This bar is made with beans from Ecuador. Once harvested these beans are shipped to Le Harve and then driven to Tain-l’Hermitage, part of the Rhone Valley, an area particularly famous for growing wine, where Valrhona turn them into one of their Grand Cru chocolate bars.
My experience of Ecuadorian cocoa tends to be one of classic chocolate flavours that are well presented. A mixture of chocolateyness and cocoa flavours mixed with caramels and the possibility of lemon, milk and nuts. I think this experience might be more precisely of Ecuador as a country wide origin or of arriba cacao, as I have tried a few bars, which break from this mould and display more individual characteristics. My expectations here are that this might be one of the more traditionally flavoured bars with refined chocolate flavours and my hope is that this bar displays something individual to express alongside these archetypal flavours. Opening the bar it’s the familiar crazy paving slab of Valrhona’s and breaking a piece off reveals mild aromas of smooth cocoa and a floral spice tone reminiscent of kaffir lime and caraway. Placing a piece in my mouth, this chocolate offers a bright mouthfeel that’s honeyed and juicy with a slightly glossy feel. To taste this bar is generally light with a sunny sweet tone that reminds me of some Costa Rican coffees and honey nut breakfast cereals. There’s toasted honey notes that mix with soft white fruit notes and a nutty wheat tone producing a bar with sunny sweet and toasted flavours. Good displays of length and balance along with an interesting ginger heat note in the finish help to make this bar approachable, accessible and enjoyable. This is an easy going bar that manages to maintain a distinctive flavour without feeling too processed, definitely one for fans of roasted or toasted notes in their bars.

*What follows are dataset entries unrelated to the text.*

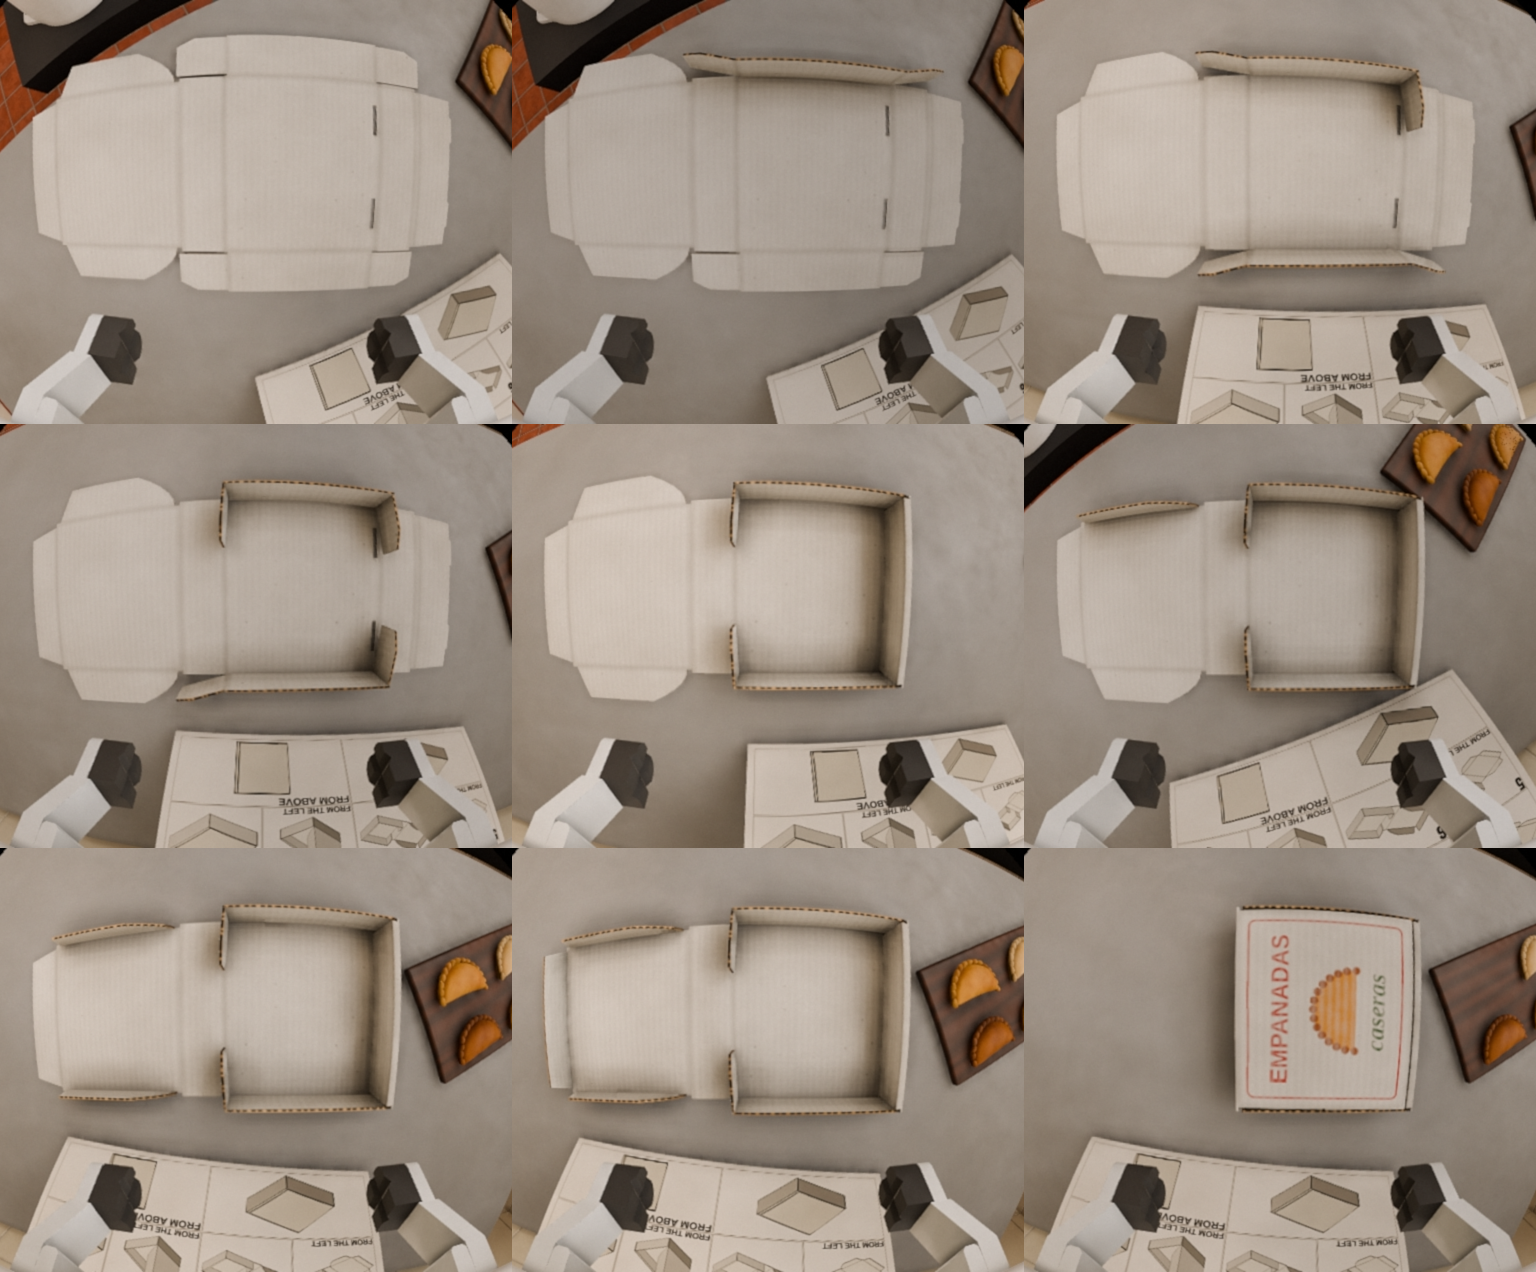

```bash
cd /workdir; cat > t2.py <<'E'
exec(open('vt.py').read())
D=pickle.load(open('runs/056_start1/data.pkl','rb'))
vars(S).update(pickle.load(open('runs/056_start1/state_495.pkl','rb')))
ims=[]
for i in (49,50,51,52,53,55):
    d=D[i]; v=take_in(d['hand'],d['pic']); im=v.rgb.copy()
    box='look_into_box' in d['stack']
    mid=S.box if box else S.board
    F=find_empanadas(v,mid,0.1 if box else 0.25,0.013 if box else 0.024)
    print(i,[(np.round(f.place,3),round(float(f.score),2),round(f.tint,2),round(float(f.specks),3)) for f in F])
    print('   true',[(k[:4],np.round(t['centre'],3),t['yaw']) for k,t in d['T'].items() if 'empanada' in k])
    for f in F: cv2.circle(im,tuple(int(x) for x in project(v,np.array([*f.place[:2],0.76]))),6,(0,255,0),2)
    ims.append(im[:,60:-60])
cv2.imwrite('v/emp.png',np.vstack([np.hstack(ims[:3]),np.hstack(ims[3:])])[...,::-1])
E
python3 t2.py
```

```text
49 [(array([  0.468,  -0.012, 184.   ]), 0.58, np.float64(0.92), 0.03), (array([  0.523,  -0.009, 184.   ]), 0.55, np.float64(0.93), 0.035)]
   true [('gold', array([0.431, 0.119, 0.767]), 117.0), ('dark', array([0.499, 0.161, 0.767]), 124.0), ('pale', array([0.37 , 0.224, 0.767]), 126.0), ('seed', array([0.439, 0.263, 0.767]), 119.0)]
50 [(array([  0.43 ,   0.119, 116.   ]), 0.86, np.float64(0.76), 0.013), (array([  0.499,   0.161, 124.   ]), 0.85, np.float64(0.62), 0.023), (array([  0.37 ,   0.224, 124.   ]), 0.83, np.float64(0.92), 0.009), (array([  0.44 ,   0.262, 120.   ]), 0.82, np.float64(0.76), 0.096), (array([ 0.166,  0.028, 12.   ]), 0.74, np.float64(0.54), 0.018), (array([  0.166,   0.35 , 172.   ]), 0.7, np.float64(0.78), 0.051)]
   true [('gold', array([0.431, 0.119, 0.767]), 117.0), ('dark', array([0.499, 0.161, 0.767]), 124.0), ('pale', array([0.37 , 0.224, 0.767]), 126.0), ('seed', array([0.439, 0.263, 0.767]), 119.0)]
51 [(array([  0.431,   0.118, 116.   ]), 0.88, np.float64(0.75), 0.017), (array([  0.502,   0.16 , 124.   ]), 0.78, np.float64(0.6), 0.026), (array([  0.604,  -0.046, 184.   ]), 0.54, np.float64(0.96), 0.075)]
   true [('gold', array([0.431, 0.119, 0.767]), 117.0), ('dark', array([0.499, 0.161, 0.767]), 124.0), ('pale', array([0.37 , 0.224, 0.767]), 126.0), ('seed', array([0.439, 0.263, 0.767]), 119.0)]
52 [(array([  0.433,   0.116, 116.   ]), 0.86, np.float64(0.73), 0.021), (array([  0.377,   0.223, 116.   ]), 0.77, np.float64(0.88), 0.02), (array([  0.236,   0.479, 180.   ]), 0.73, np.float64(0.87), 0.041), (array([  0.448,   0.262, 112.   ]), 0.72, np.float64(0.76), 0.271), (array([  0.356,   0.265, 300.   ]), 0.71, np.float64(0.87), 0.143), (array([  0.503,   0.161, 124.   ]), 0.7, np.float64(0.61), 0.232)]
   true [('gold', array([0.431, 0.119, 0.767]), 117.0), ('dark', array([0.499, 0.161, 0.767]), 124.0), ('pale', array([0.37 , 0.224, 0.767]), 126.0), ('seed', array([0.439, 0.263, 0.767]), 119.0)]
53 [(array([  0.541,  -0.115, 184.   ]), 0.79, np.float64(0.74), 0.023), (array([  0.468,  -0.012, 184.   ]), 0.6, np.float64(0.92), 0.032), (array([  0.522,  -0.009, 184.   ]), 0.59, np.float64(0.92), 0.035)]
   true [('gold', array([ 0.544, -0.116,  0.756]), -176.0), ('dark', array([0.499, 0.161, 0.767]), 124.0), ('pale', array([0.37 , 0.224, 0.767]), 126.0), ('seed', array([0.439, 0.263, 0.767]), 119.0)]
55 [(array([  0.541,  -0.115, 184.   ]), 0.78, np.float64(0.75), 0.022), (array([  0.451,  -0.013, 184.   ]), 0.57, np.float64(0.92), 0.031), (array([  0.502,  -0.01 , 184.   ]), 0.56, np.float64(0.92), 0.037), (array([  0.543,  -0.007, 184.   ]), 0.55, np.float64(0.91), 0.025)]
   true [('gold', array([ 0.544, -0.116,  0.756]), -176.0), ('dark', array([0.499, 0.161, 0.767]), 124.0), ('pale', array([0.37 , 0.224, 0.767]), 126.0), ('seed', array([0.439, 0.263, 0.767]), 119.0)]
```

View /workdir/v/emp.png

Best enjoyed fresh baked crusty bread or aged oaky white wines.
Ingredients: Cocoa beans, sugar, cocoa butter, emulsifier: soya lecithin, natural vanilla extract
Colour: Medium roasted brown
Texture: Polished sandstone
Mould: Valrhona crazy paving segments
Temp/Shine: Matte gloss
Notes: Smooth cocoa, kafir lime, caraway
Quality: Subtle, simple, soft
Texture: Honeyed, juicy, glossy
Quality: Refined, bright
Notes: Vanilla, honeydew melon, blanched pear
Quality: Fruity, sunny, light
Notes: Toasted honey, caramel
Quality: Bright, light, rounded
Notes: Wood, toasted honey wheat, honey roasted peanuts, honeydew melon, vanilla
Quality: Smooth, sunny
Flavours are subtle, but stretch out for a fair length rounding slowly with sweet fruit notes
Notes: Toasted honey, honeydew melon, vanilla, ginger biscuits
Quality: Honey toasted notes fill the end with honeydew melon and vanilla making their presence known in the finish, leaving ginger spice notes and heat to linger
Bar has a soft and light nature with bright and fruity sweet notes, which under a firm structure provide a complementary balance
Bar has some depth and a fair amount of dimension, small amount of complexity is well balanced, structure is consistent, expression seems individual, but processing and roast have noticeable hands in the development of flavour adding toasted wood notes and vanilla smoothness in the finish
Valrhona’s Tasting Notes: Oaky and floral: The subtle floral aromas of Alpaco melt exquisitely into supremely intense chocolaty notes.